Geography
- Location: Jefferson Avenue, Detroit, Michigan, United States
- Coordinates: 42°21′03″N 82°59′54″W﻿ / ﻿42.3509°N 82.9982°W

History
- Closed: 2007

Links
- Website: stjohn.org
- Lists: Hospitals in Michigan

= St. John Riverview Hospital =

St. John Detroit Riverview hospital

St. John Detroit Riverview Hospital was a hospital controlled by the St. John Health System. It was located on Jefferson Avenue on the east side of Detroit, near Belle Isle.

==History==

Prior to the closure of the hospital in 2007, 30,000 patients used the emergency department each year.

In April 2007, the Barbara Ann Karmanos Cancer Institute revealed intentions to acquire the Riverview hospital facility. The institute aimed to relocate all of its clinical operations to the Riverview facility within 18 months and abandon existing plans to construct a 122-person cancer hospital in the Detroit Medical Center.

The St. John Riverview Hospital faced financial challenges within the hospital system, leading to plans for its closure by the end of June 2007. However, this decision sparked protests from clergy, medical leaders, and the worker union, who argued that it would result in the loss of hundreds of jobs and impede healthcare access to thousands of local residents. In May 2007, discussions were scheduled between the hospital officials, union leaders, religious leaders, and the representatives from the Detroit City Council to address the potential consequences of the hospital's closure.
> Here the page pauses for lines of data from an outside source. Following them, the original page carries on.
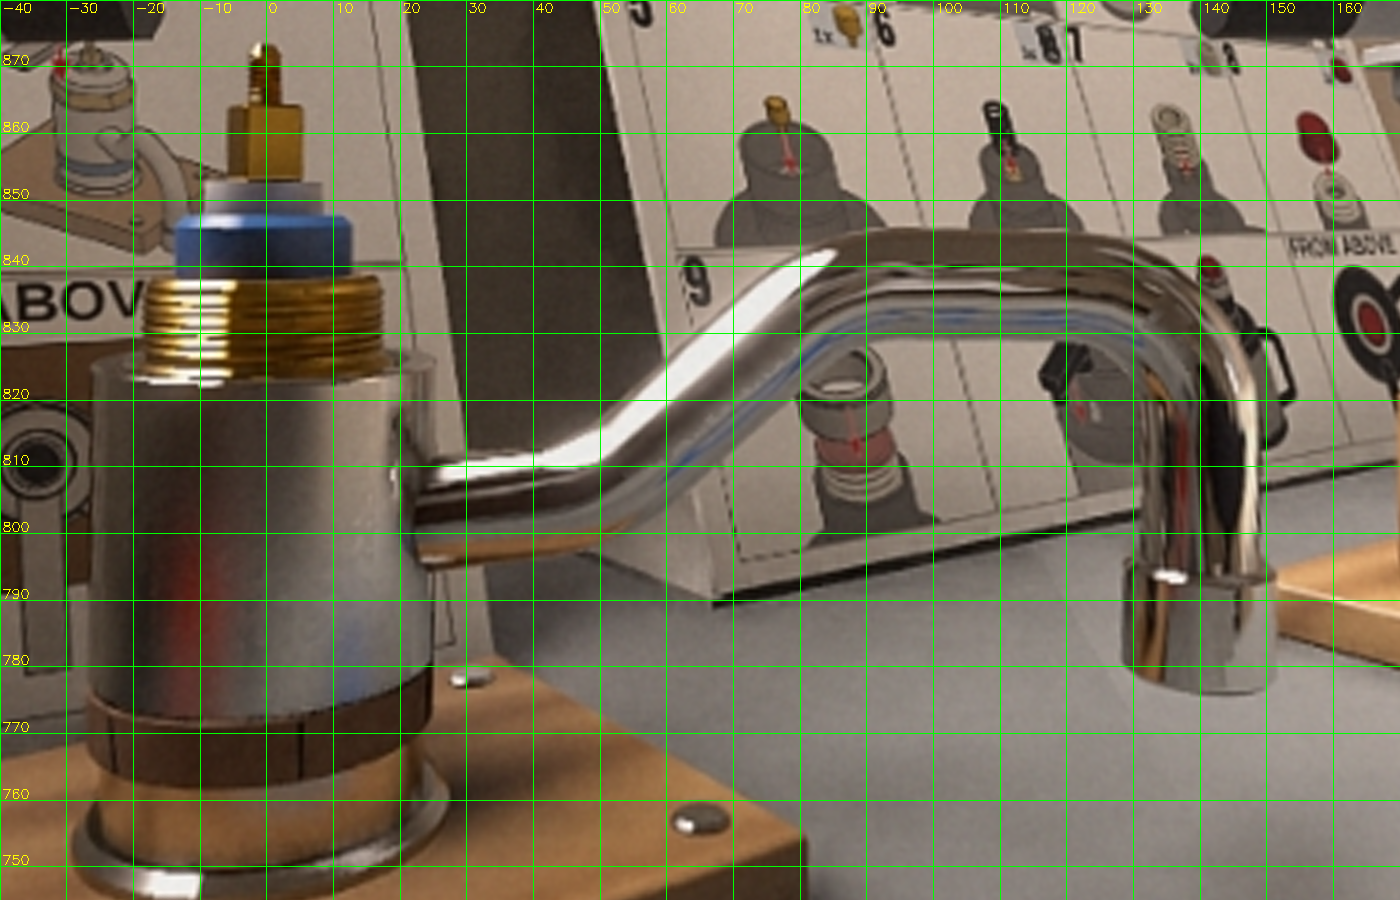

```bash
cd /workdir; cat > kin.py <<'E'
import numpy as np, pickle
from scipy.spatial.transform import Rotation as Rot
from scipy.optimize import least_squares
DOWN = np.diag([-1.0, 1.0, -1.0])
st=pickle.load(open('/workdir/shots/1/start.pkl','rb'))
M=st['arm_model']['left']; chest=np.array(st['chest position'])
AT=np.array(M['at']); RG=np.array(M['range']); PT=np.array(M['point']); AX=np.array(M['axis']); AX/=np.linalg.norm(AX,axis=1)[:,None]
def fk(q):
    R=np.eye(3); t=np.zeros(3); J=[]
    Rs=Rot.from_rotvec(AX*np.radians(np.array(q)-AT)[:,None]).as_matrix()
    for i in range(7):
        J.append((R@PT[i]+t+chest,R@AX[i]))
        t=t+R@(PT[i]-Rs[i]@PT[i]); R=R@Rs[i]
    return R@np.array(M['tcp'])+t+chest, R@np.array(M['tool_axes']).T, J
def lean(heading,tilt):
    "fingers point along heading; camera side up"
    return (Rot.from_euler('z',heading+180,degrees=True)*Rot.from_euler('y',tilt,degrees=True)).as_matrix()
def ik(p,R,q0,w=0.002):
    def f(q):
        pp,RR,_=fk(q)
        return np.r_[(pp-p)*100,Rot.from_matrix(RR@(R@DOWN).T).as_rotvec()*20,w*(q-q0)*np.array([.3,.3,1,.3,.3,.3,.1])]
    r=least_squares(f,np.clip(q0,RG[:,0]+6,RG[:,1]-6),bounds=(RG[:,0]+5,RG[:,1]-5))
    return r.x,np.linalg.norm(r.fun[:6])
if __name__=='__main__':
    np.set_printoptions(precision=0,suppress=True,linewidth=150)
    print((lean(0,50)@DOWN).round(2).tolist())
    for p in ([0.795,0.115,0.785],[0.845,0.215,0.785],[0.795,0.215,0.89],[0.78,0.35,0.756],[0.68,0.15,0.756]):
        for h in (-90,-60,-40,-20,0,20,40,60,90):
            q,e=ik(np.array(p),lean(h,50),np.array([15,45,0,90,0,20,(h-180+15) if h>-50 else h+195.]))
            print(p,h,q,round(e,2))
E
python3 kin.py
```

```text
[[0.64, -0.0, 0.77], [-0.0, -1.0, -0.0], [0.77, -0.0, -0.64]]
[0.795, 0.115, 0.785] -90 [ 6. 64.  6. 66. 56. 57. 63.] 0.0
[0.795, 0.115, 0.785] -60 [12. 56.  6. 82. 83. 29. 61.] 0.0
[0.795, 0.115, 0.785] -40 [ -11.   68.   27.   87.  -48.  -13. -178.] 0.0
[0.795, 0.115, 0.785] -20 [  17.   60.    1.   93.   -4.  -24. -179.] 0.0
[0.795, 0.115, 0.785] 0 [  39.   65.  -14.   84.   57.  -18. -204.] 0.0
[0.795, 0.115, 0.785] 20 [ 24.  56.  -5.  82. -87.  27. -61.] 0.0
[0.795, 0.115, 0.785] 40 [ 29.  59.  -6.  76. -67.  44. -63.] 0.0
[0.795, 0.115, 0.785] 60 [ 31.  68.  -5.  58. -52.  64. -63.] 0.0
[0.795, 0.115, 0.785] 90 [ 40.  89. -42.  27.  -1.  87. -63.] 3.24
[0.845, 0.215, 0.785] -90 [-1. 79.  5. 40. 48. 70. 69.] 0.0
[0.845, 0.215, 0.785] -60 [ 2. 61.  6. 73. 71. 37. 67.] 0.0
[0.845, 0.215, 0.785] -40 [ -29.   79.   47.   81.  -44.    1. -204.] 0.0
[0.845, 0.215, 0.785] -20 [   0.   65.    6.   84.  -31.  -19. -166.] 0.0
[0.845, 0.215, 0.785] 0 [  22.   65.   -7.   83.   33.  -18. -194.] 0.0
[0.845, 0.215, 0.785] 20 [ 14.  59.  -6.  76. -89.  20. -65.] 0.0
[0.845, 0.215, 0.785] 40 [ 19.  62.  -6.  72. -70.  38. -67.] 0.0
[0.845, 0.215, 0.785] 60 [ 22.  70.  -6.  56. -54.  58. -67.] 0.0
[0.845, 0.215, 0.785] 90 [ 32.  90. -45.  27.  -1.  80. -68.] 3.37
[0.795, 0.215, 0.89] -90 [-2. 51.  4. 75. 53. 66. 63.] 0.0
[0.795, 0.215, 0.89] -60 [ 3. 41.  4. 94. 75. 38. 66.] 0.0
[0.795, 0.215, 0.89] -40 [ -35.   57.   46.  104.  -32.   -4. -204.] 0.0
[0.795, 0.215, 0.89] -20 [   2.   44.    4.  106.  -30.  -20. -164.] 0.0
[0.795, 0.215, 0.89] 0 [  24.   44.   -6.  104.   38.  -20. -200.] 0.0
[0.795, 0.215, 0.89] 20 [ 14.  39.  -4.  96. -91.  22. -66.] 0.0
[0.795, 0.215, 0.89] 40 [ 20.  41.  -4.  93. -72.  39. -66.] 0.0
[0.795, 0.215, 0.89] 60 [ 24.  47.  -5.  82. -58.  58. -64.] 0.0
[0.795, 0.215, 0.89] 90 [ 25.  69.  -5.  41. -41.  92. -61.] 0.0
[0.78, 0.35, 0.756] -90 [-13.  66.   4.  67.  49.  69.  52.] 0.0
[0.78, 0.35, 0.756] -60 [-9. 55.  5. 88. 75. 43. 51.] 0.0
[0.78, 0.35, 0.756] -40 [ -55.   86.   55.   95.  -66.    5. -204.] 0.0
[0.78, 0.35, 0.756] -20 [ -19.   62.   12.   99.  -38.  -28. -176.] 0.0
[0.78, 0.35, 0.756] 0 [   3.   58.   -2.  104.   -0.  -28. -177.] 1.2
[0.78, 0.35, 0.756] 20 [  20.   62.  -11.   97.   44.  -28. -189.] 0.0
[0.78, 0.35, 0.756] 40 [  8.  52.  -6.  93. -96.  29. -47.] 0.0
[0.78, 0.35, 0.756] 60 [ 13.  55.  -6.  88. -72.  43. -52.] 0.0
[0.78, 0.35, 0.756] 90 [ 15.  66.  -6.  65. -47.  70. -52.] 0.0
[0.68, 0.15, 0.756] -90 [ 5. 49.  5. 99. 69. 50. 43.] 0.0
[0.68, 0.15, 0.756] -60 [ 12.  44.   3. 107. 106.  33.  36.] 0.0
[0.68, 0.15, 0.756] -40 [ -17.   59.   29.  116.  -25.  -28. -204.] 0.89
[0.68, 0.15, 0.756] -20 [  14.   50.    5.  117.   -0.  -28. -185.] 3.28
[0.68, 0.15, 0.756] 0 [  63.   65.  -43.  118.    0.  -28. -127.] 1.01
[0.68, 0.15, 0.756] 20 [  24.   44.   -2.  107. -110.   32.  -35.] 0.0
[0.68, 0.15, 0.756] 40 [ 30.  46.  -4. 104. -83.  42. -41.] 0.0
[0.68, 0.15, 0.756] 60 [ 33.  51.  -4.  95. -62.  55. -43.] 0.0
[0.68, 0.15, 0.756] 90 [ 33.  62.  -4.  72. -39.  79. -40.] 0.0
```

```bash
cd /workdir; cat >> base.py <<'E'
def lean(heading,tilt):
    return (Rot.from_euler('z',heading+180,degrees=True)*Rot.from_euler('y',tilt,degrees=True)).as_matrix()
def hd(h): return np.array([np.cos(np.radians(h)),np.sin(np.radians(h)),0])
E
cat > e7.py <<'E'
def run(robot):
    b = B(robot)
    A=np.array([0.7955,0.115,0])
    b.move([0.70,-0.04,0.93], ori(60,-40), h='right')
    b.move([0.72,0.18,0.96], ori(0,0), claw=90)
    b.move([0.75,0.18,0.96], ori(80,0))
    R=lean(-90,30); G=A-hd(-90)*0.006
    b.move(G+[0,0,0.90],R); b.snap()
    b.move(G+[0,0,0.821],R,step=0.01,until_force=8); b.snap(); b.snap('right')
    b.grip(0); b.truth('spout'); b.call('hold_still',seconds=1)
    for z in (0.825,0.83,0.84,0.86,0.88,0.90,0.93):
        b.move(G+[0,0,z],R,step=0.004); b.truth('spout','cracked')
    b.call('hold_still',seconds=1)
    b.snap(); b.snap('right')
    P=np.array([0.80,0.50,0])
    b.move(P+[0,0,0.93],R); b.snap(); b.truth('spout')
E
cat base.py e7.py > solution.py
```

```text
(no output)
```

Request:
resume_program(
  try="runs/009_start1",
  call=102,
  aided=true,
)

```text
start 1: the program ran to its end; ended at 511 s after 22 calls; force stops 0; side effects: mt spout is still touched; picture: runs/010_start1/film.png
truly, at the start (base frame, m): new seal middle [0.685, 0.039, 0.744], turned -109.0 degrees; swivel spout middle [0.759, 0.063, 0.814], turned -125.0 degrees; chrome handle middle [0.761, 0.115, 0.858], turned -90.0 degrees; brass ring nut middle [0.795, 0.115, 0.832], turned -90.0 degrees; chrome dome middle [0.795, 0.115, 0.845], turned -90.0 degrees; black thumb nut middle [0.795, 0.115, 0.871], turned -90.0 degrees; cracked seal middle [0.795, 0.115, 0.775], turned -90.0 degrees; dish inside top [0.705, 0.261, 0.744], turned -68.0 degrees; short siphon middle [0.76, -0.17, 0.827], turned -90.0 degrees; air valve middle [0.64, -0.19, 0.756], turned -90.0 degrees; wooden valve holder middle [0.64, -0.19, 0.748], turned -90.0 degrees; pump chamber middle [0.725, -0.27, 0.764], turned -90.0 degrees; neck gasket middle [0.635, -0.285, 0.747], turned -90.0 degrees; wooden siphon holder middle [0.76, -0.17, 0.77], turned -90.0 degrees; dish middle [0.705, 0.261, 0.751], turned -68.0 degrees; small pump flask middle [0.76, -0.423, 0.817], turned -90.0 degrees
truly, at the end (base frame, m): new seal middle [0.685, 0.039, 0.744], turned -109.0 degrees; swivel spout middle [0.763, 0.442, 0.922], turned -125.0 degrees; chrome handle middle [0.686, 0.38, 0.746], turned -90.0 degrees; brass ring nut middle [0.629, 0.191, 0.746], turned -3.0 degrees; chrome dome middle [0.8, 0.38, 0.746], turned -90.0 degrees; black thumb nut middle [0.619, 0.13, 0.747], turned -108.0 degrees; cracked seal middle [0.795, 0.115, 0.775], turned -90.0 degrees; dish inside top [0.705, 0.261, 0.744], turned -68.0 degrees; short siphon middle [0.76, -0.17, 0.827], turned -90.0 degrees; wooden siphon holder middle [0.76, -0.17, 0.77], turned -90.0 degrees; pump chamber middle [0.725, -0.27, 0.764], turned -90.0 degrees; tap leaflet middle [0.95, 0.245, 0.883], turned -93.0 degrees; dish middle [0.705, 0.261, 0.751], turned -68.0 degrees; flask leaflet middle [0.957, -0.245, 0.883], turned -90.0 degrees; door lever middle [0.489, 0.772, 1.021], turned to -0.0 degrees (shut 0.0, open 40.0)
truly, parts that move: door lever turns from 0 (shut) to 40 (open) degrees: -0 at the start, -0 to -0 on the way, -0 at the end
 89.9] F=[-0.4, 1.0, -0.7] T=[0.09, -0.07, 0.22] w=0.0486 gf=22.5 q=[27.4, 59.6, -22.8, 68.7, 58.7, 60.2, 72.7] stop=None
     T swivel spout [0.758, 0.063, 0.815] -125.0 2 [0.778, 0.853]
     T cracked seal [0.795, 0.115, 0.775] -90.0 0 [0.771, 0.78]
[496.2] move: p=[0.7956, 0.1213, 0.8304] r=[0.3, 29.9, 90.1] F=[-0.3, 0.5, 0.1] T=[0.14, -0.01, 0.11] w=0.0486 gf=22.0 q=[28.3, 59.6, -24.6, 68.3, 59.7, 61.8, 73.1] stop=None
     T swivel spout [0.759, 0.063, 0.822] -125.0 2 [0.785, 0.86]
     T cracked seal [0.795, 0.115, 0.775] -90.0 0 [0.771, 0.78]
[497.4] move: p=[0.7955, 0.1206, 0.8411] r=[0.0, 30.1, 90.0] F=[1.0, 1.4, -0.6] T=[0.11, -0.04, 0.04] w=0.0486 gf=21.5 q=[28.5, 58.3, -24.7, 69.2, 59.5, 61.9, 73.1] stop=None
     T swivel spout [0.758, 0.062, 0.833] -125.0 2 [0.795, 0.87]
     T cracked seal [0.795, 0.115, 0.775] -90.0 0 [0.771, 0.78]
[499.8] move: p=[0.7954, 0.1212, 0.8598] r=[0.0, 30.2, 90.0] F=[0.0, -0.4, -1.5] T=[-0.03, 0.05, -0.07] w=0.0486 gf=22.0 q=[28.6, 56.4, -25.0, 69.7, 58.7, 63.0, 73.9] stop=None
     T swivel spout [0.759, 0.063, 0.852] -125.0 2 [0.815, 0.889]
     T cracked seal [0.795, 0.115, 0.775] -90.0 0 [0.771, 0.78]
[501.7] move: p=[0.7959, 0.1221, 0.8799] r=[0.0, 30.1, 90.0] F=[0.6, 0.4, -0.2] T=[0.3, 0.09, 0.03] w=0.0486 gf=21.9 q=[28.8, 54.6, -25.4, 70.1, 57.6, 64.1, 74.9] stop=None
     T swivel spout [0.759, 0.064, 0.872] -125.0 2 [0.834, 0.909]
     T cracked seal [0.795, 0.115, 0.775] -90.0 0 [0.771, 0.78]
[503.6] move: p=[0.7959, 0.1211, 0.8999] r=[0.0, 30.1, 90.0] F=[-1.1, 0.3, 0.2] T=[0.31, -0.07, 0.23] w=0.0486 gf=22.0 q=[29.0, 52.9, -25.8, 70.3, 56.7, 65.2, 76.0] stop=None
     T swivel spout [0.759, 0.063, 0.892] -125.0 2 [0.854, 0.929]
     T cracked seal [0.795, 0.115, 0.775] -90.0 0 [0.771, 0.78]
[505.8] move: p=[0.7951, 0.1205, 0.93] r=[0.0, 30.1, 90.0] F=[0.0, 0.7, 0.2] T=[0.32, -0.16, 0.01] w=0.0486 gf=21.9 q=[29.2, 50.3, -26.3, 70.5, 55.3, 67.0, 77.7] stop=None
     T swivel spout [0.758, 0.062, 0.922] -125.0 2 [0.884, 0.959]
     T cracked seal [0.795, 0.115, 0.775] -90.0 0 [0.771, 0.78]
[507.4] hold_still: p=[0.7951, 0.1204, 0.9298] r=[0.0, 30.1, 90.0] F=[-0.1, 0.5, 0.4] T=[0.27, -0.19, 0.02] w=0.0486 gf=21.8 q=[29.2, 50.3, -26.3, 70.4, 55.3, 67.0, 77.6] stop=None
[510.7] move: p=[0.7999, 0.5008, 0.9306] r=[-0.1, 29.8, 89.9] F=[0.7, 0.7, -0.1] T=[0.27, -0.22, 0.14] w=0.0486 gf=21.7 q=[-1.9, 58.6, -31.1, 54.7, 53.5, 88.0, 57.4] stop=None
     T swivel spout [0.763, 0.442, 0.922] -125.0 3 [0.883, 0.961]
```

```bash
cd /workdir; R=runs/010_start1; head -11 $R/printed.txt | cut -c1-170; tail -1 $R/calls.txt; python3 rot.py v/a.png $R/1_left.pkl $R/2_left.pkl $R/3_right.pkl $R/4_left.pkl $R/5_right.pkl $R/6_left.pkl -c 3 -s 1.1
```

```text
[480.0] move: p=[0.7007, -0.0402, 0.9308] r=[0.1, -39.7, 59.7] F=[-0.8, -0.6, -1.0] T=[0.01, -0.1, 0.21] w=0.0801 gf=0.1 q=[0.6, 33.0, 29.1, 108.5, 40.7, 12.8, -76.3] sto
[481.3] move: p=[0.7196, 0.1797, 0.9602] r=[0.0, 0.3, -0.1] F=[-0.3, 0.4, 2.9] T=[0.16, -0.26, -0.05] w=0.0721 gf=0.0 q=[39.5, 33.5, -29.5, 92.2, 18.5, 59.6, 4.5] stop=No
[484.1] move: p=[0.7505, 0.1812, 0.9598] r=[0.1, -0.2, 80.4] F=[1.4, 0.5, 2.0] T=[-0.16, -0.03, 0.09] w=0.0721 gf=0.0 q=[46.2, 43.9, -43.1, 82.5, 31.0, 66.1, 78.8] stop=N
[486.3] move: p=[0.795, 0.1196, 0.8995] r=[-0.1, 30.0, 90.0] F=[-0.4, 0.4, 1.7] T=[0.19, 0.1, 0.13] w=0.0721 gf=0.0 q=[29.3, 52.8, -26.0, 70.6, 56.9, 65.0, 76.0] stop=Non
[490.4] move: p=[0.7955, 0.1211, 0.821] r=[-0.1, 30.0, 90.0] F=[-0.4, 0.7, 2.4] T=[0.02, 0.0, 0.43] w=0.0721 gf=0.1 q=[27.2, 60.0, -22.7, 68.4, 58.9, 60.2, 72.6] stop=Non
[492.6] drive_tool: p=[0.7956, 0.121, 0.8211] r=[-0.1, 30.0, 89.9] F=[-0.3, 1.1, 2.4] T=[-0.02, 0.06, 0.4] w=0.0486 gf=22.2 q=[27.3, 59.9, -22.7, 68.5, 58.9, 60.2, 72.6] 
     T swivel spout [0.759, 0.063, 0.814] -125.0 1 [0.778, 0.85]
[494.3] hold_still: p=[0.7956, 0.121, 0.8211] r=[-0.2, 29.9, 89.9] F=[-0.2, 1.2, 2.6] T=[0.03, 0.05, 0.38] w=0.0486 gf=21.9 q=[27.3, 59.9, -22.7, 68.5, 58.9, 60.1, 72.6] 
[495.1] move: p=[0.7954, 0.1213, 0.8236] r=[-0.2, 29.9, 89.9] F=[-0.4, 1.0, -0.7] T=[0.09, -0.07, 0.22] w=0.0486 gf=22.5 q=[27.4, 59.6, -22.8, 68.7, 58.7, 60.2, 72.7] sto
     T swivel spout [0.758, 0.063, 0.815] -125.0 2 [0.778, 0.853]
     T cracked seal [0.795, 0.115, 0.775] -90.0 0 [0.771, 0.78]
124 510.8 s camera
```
Ultimately, the St. John Riverview Hospital closed that year, although emergency room services remained operational while the health provider evaluated plans for the campus.

In 2009 Oakland University (OU) announced plans to install a health care worker training center at St. John Riverview.

In 2011 the St. John Providence Health System sold the Riverview Hospital and the St. John Senior Community Center, also in Detroit, to DRSN, an investment group.